EYE vs. EYE: DAVID MAMET AND WOODY ALLEN
(Exploration of Regional Sensibilities In Aesthetics)
Thursdays
June 17 - July 22, 2010
7-10 pm
Films screened and discussed:
Glengarry Glen Ross (David Mamet. 1992)
Bullets Over Broadway (Woody Allen, 1994)
Spartan (David Mamet, 2004)
Match Point (Woody Allen, 2005)
Red Belt (David Mamet, 2008)
Cassandra’s Dream (Woody Allen, 2007)
Motion pictures have always reflected the times when they were crafted, but are cultural values truly revealed through motion picture narratives? To what extent does the region influence the voice of the filmmaker? If personal characteristics can be attributed to the city, state or other geographical influences that are the formative forces of our collective identity, are these factors an indelible part of the filmmaker's aesthetic choices or values? This course will explore two iconic American voices of New York and Chicago respectively, Woody Allen and David Mamet. Just as the American drama of the century is characterized by its interest in psychology and exalted feelings, contemporary laughs can also look at the role of complicated emotions. Even though these two extraordinary talents write from different perspectives, genres and points of departure, they nevertheless have in common an interest in the possibility that art is the product of a collective cultural experience. Is the reaction of the viewer, or the viewer's subconscious, to the film just as important as the filmmaker's influences, intentions, and motives. This is a place where the psychoanalytical and historic approaches can meet, and this course will study the artistic judgments in selected works of these two filmmakers. Since actions or behavior can be said to transcend beyond sensory appeal, aesthetics and ethics often overlap to the degree that the tension between such thoughts and experiences can be a creative force in their respective environments.

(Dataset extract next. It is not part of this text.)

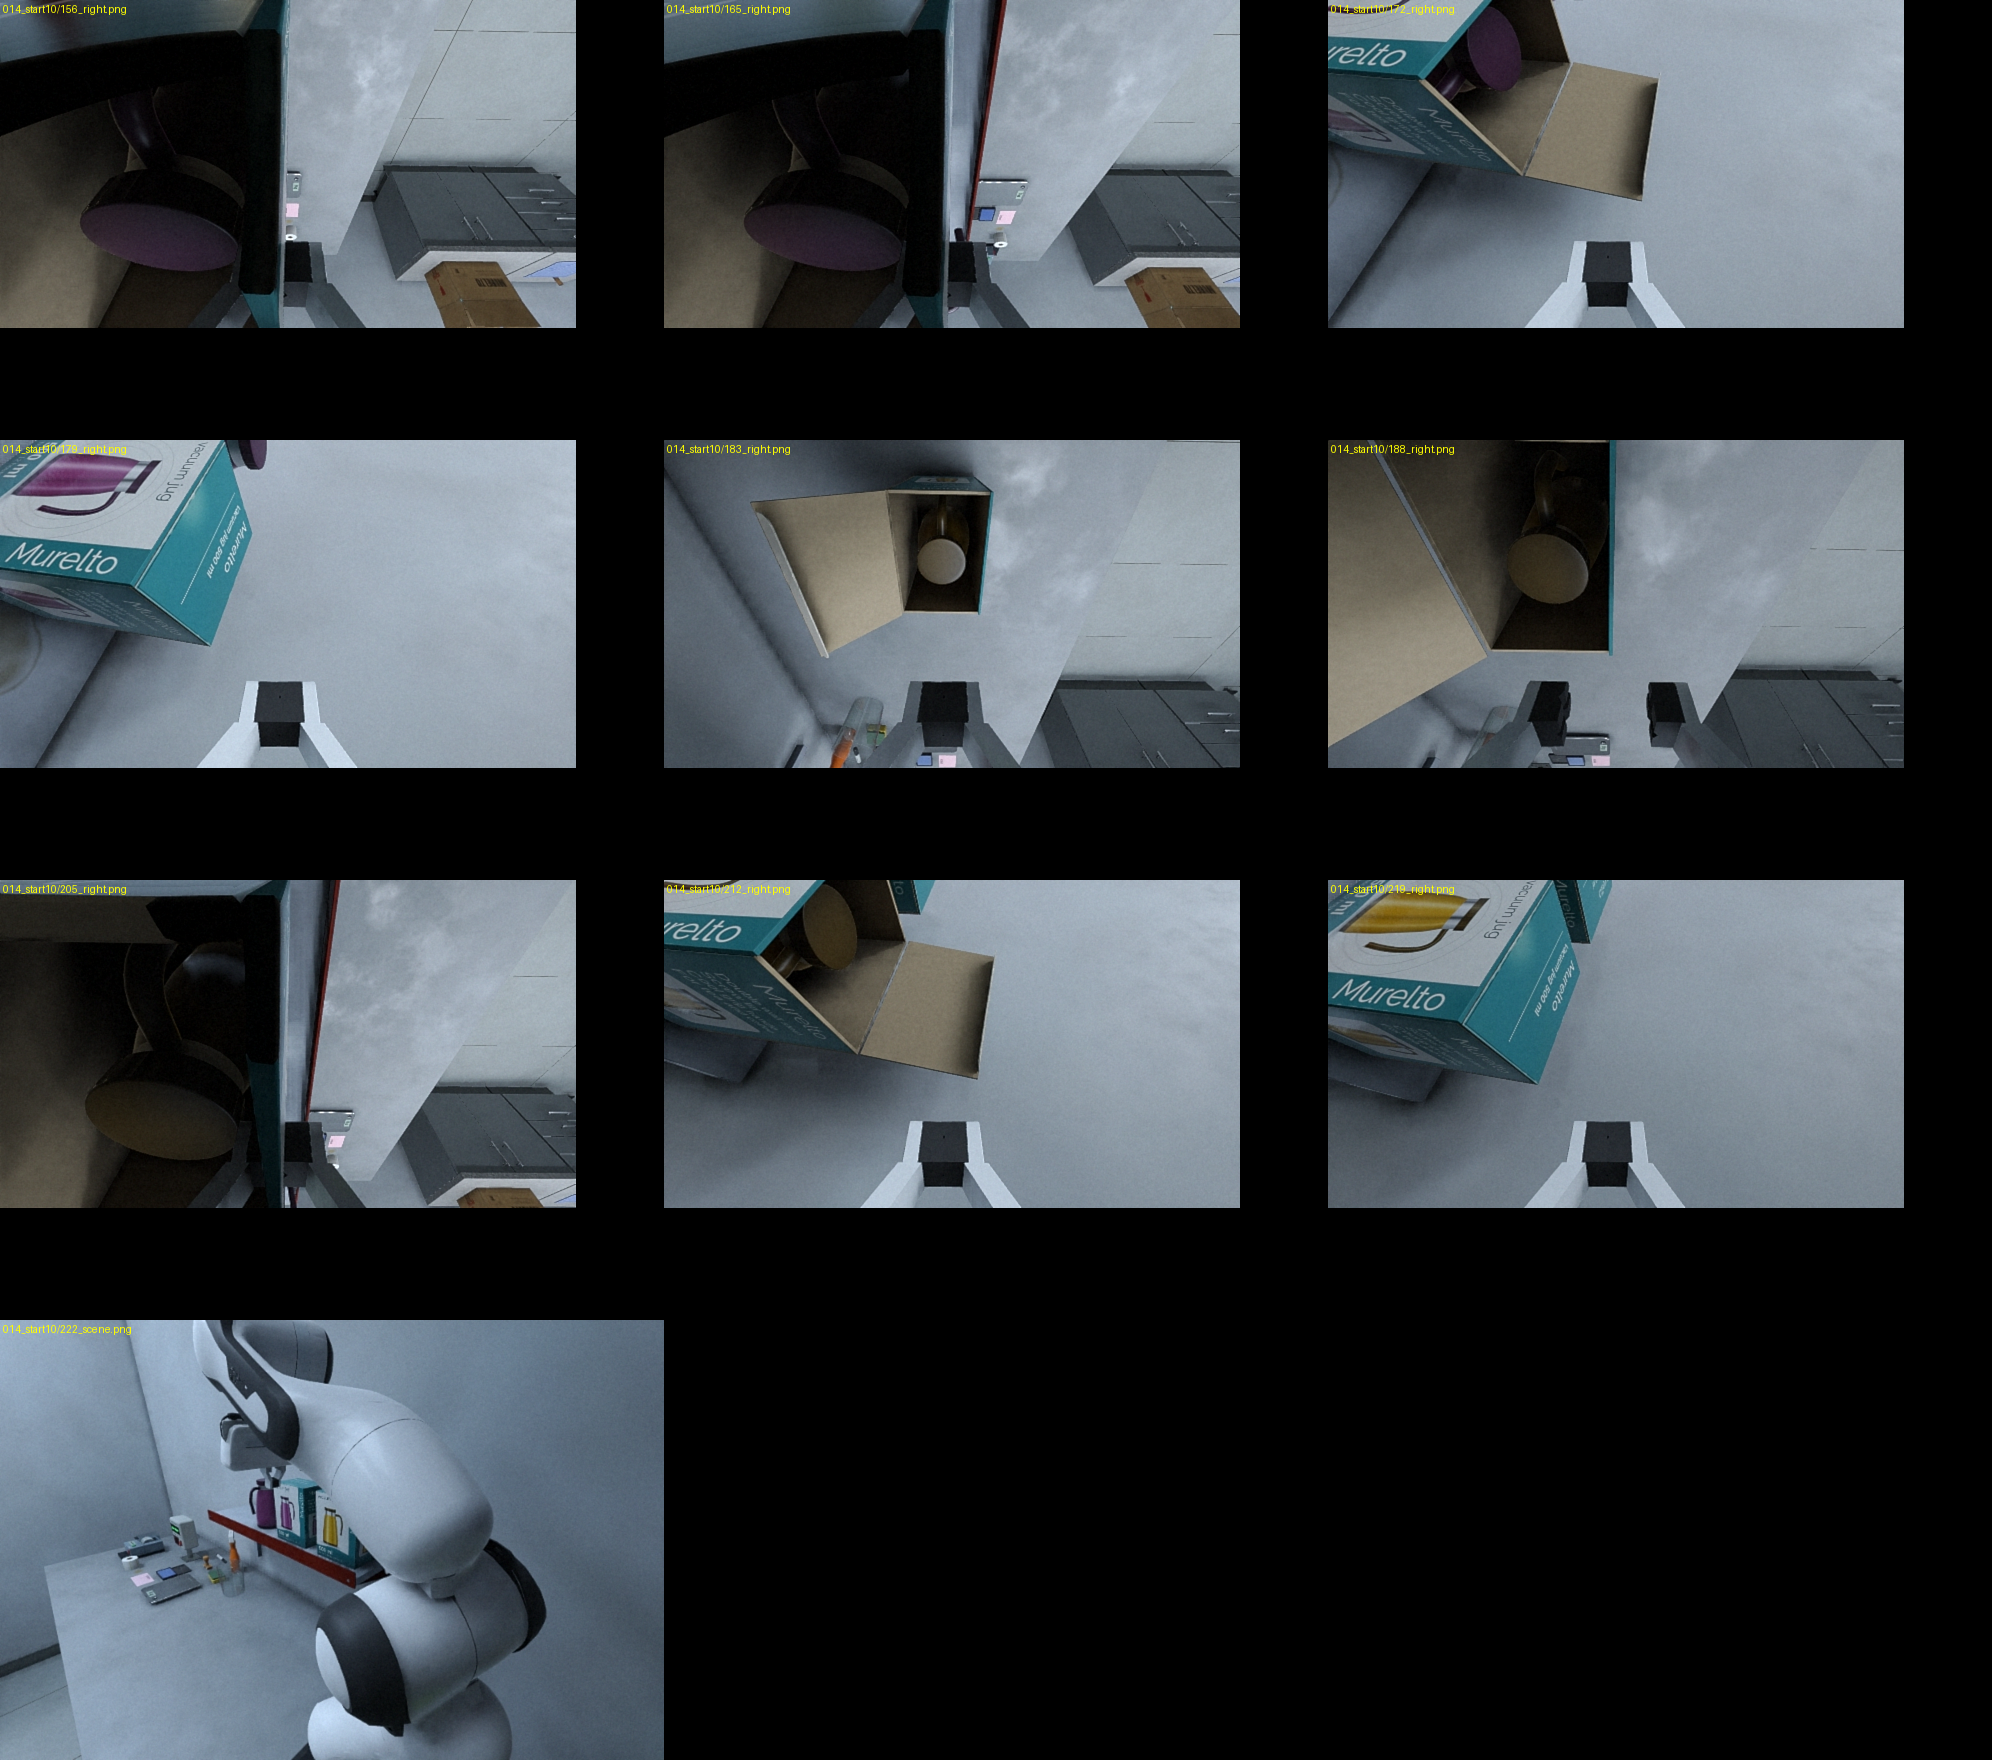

Michael NJ Wright graduated as a Cinematography Fellow from the American Film Institute. He is the head of Wright Bros. Photoplay where he's produced numerous award-winning features and shorts, of which Wright also photographed. He has an extensive track record serving as Director of Photography for television networks such as NBC, ESPN, MTV, Discovery, and WYCC. He is a 2009 Emmy Winner, and his TV show Little Green Men (2009) just won a Bronze Telly in Cultural Programming. His most recent narrative features shot on HD are Banana Leaves and Dog Jack (2009), and The Mole Man of Belmont Ave. (2010). As an individual artist, Wright has been grant recipient from The Illinois Arts Council and Change, Inc. Wright teaches cinematography and directing at the Illinois Institute of Art. He taught a film class at the Facets Film School titled Light Narrative: The Rhetoric of Exposure.
A Colombian native, Carolina Posse Emiliani has exhibited films in Manchester, New York City, Los Angeles, Chicago and Gaberone, Botswana. Some of her credits include Hot Chili (2004), The Quiet (2005), and Path of Least Resistance (2006). She's served on the juries of the Sundance Institute, Independent Television Service, and Latino Public Broadcasting. April 2007 marked her 7th year with the Chicago Latino Film Festival, culminating as Interim Film Festival Director of the 23rd edition. Most recently, her television show on green living, Little Green Men (2009), won a Bronze Telly Award and as a writer her award winning short Vial (2010) will hit the film festival circuit this summer. She teaches creative producing and marketing for film at Columbia College.